[2] Rama dan Kiara

420 54 2
                                        

Pesawat Garuda Indonesia mendarat di bandara internasional Sultan Iskandar Muda. Tepat jam enam sore. Tidak ada yang menjemputnya. Dia sempat menghubungi Izzy sebelum pesawat lepas landas dari Jakarta. Sayangnya, desainer lulusan Paris itu sedang di Bangkok untuk urusan bisnis. Izzy berjanji akan mengirimkan seseorang untuk menjemputnya. Meskipun ragu takut merepotkan, Zhavia tidak berani menolak tawaran itu. Siapa yang bisa dia andalkan di Aceh? Zhavia belum mengenal siapa-siapa.

Usai mengambil koper, Zhavia menarik ke pintu di bagian kedatangan. Banyak orang di sana. Mereka menunggu sanak famili yang tiba dari Jakarta dan Medan. Zhavia sudah pasrah.

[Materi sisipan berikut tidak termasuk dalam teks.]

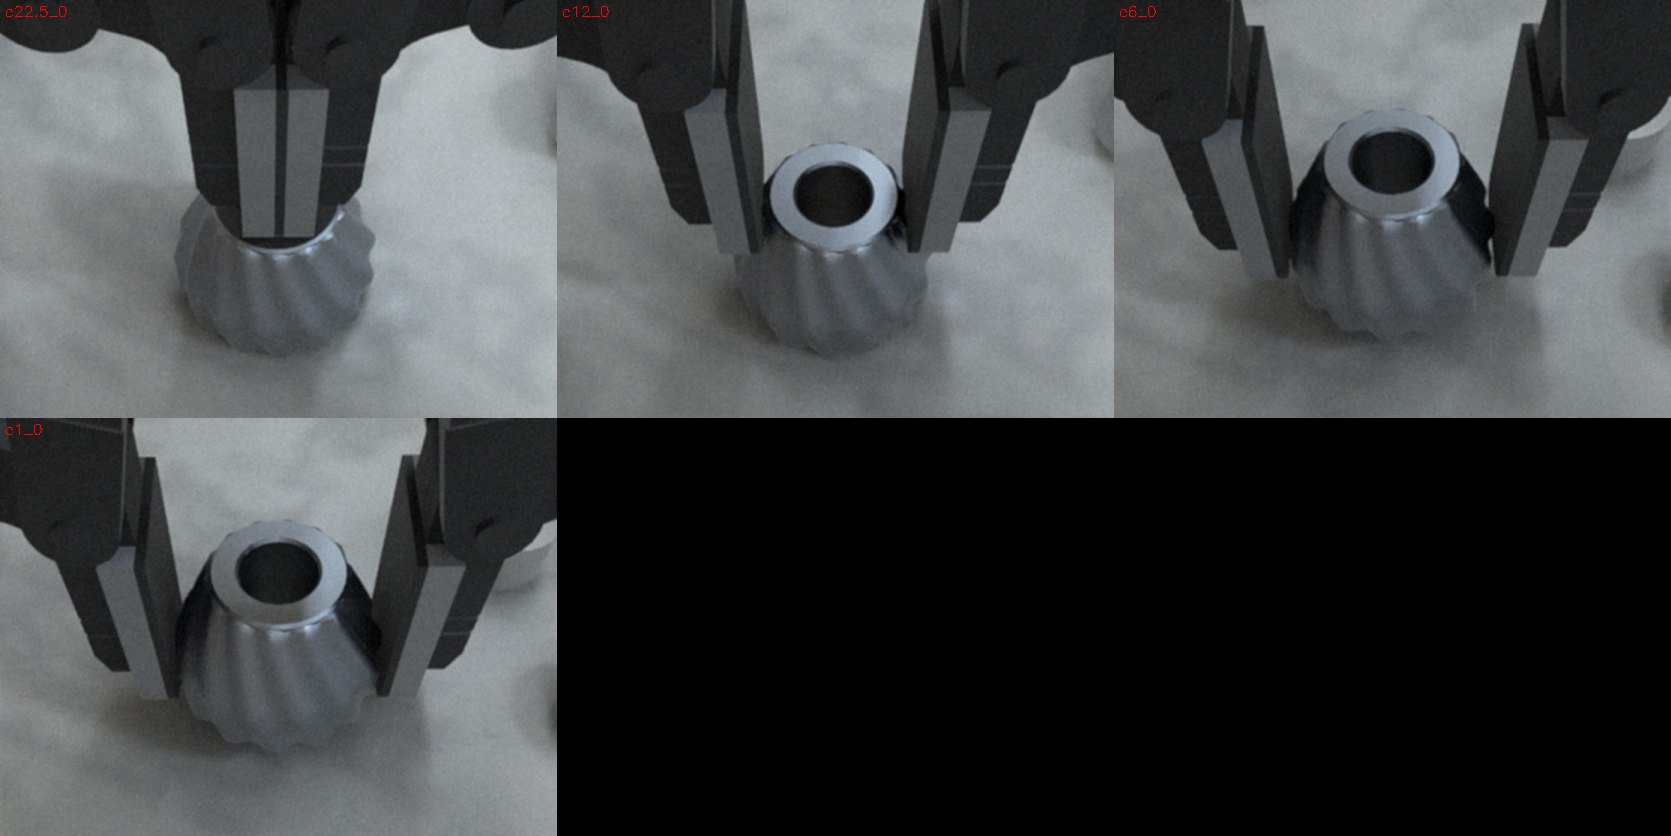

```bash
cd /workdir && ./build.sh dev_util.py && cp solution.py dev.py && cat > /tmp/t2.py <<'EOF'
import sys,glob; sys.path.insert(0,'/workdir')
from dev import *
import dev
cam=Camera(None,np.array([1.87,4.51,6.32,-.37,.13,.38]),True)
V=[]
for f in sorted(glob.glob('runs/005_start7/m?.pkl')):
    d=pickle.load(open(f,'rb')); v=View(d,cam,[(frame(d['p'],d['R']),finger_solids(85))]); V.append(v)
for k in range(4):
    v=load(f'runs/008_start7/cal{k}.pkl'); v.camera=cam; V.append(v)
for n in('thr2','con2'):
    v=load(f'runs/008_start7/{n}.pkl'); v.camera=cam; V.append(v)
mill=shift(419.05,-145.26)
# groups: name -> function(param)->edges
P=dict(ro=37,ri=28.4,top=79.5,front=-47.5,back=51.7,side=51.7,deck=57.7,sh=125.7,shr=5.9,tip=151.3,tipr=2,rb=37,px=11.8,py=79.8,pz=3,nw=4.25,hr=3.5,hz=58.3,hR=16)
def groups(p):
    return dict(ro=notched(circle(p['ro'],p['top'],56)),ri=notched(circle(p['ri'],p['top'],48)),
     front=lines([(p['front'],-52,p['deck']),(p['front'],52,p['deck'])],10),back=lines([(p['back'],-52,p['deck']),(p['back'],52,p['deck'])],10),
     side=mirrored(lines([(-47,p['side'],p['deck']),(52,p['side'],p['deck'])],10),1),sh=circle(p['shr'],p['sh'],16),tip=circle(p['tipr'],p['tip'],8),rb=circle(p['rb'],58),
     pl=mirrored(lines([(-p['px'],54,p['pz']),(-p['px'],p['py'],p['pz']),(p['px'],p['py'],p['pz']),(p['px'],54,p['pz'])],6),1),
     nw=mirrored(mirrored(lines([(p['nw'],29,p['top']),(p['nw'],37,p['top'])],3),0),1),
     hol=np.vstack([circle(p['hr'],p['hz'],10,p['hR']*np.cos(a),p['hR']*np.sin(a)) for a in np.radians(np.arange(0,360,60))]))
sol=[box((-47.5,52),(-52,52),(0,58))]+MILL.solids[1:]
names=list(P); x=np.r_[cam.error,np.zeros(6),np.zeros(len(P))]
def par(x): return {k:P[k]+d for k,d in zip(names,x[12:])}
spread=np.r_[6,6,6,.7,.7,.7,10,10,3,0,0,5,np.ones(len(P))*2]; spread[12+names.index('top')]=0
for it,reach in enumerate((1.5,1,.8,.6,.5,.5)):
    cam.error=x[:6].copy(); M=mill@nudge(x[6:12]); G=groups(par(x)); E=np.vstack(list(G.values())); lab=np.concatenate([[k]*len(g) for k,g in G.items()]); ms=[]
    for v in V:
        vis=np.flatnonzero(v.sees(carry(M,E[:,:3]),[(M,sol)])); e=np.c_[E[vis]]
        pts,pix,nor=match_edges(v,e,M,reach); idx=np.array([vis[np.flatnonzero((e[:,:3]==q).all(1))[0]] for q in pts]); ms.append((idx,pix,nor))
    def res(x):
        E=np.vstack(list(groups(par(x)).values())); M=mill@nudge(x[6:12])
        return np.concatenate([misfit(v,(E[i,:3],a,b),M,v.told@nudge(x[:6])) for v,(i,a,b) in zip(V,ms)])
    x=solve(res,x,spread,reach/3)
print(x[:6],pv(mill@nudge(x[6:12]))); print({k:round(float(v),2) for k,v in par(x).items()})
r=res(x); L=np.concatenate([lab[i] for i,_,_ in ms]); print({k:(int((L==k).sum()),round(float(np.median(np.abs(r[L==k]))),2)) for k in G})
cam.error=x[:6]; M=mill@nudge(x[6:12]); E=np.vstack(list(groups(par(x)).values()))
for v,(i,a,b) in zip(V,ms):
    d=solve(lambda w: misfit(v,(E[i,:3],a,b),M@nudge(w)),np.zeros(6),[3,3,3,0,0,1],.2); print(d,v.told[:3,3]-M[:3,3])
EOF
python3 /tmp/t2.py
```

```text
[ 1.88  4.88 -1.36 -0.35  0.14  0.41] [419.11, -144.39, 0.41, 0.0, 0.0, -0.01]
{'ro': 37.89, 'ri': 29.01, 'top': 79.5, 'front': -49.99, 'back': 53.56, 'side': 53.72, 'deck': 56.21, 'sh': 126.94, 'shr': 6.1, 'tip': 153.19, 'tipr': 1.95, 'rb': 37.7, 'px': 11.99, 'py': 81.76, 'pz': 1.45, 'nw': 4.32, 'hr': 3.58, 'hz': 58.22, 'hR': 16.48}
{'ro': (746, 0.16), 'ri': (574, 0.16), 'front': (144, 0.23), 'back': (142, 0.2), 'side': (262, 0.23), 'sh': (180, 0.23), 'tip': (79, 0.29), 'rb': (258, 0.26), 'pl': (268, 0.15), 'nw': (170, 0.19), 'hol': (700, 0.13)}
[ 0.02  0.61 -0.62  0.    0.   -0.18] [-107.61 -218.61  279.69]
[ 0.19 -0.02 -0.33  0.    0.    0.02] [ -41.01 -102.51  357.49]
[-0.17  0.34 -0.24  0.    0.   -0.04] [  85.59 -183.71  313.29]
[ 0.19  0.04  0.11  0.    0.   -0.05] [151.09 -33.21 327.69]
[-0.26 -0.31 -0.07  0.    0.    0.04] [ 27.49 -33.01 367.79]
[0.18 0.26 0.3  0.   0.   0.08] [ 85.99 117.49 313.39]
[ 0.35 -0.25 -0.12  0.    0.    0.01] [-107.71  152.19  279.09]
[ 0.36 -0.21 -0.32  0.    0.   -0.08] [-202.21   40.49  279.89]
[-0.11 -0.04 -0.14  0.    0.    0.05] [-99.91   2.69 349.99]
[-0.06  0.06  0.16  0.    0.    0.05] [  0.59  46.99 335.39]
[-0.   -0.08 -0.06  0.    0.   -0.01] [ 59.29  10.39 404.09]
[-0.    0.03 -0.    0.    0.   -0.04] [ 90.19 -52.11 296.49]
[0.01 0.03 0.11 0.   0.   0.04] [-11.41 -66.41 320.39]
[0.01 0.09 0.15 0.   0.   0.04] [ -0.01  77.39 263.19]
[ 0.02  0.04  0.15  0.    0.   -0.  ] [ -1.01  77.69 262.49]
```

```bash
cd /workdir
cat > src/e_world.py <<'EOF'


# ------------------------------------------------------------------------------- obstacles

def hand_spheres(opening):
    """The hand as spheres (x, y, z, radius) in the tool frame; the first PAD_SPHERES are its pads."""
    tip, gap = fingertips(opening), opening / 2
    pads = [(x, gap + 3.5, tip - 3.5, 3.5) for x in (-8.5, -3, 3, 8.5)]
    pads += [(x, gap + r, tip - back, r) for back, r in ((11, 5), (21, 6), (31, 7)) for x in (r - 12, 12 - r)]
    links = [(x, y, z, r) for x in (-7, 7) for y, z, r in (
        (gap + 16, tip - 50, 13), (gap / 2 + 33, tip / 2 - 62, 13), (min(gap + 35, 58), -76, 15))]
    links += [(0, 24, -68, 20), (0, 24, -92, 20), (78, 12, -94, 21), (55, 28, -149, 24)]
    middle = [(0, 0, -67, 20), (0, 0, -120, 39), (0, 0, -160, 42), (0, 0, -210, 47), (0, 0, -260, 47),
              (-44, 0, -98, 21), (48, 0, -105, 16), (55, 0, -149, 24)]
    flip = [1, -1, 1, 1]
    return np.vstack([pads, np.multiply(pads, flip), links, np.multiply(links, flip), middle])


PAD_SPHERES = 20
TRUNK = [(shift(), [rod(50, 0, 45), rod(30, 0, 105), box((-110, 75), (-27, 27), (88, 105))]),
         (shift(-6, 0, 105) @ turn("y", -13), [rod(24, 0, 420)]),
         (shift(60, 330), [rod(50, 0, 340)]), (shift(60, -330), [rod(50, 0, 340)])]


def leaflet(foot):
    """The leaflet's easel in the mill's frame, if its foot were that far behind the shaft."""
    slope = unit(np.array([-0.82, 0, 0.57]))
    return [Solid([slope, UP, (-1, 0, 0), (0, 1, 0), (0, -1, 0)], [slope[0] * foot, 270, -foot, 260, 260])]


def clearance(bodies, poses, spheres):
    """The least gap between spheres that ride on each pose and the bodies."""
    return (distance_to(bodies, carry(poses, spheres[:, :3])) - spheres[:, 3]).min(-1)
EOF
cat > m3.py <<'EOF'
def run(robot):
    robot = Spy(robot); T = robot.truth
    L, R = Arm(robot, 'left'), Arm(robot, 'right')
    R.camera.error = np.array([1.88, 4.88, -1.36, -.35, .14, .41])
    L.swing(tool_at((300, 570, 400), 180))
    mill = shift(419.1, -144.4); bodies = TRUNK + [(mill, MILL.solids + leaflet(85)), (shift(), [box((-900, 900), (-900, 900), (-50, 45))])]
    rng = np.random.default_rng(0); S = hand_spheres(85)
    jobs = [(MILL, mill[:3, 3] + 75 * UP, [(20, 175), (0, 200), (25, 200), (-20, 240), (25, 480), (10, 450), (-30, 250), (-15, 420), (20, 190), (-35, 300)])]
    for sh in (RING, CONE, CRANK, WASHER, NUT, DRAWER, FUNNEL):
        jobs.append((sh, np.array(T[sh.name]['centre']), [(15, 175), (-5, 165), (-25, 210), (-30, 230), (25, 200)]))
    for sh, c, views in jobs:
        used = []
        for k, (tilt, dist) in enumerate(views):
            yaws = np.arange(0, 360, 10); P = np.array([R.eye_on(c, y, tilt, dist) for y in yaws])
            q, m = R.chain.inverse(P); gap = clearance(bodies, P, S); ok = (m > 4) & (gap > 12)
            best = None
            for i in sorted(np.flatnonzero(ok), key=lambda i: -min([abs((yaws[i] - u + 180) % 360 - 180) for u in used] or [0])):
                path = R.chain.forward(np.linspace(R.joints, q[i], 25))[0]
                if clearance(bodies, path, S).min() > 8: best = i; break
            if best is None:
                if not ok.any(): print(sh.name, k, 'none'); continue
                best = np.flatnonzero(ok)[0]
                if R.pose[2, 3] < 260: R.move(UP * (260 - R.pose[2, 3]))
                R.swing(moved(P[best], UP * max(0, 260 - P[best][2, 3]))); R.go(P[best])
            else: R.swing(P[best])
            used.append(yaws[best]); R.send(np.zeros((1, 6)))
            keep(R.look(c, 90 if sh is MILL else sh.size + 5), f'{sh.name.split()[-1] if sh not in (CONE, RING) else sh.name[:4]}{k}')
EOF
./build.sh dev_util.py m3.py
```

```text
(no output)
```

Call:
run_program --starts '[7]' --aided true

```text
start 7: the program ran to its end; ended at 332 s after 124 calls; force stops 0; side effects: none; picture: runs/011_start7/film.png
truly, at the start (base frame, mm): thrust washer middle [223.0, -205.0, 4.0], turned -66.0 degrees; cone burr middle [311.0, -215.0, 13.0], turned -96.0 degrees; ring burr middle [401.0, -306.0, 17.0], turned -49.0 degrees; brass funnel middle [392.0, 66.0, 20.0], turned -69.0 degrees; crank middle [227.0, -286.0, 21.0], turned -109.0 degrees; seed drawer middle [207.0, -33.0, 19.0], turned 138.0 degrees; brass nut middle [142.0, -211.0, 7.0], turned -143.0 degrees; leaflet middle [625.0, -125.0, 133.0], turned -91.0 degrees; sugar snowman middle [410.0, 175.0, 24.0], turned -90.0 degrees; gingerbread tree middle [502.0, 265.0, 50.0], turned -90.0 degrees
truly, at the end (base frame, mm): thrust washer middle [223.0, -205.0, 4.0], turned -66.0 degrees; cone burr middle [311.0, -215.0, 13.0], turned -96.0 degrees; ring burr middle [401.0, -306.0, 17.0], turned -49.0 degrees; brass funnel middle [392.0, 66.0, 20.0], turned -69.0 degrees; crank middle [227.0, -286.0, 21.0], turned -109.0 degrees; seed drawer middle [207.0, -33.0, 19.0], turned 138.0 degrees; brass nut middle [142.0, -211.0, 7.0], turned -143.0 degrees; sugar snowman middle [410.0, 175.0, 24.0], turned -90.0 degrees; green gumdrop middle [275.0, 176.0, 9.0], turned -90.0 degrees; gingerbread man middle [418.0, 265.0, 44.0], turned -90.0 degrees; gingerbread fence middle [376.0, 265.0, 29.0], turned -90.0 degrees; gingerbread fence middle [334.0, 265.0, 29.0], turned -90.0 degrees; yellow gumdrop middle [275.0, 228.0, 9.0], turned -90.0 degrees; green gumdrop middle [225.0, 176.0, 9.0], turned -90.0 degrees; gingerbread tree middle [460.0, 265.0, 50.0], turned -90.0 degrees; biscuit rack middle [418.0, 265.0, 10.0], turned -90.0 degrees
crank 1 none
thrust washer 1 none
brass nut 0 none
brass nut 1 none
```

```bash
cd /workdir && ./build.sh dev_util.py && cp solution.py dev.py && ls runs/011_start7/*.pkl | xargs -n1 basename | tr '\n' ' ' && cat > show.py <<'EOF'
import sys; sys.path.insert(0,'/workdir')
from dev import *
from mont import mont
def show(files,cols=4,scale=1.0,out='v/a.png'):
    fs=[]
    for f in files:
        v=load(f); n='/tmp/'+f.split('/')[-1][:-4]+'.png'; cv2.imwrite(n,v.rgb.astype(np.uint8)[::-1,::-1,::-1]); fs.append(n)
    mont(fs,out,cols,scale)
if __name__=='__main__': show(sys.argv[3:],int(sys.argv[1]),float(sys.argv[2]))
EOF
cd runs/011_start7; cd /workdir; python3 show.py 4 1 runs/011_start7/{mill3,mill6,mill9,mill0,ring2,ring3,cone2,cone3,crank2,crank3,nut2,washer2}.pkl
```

Mungkin dia harus memesan taksi online atau naik taksi bandara ke Banda Aceh. Dia mungkin harus segera ke penginapan. Untunglah, dia sudah membooking sejak penguman jadwal SKB beredar.

"Kak Zhavia, kan?" Sebuah suara muncul dari arah kanan Zhavia. Mengagetkan karena di Aceh tidak ada yang dia kenal selain Izzy. Izzy tidak akan memanggilnya dengan sebutan kak.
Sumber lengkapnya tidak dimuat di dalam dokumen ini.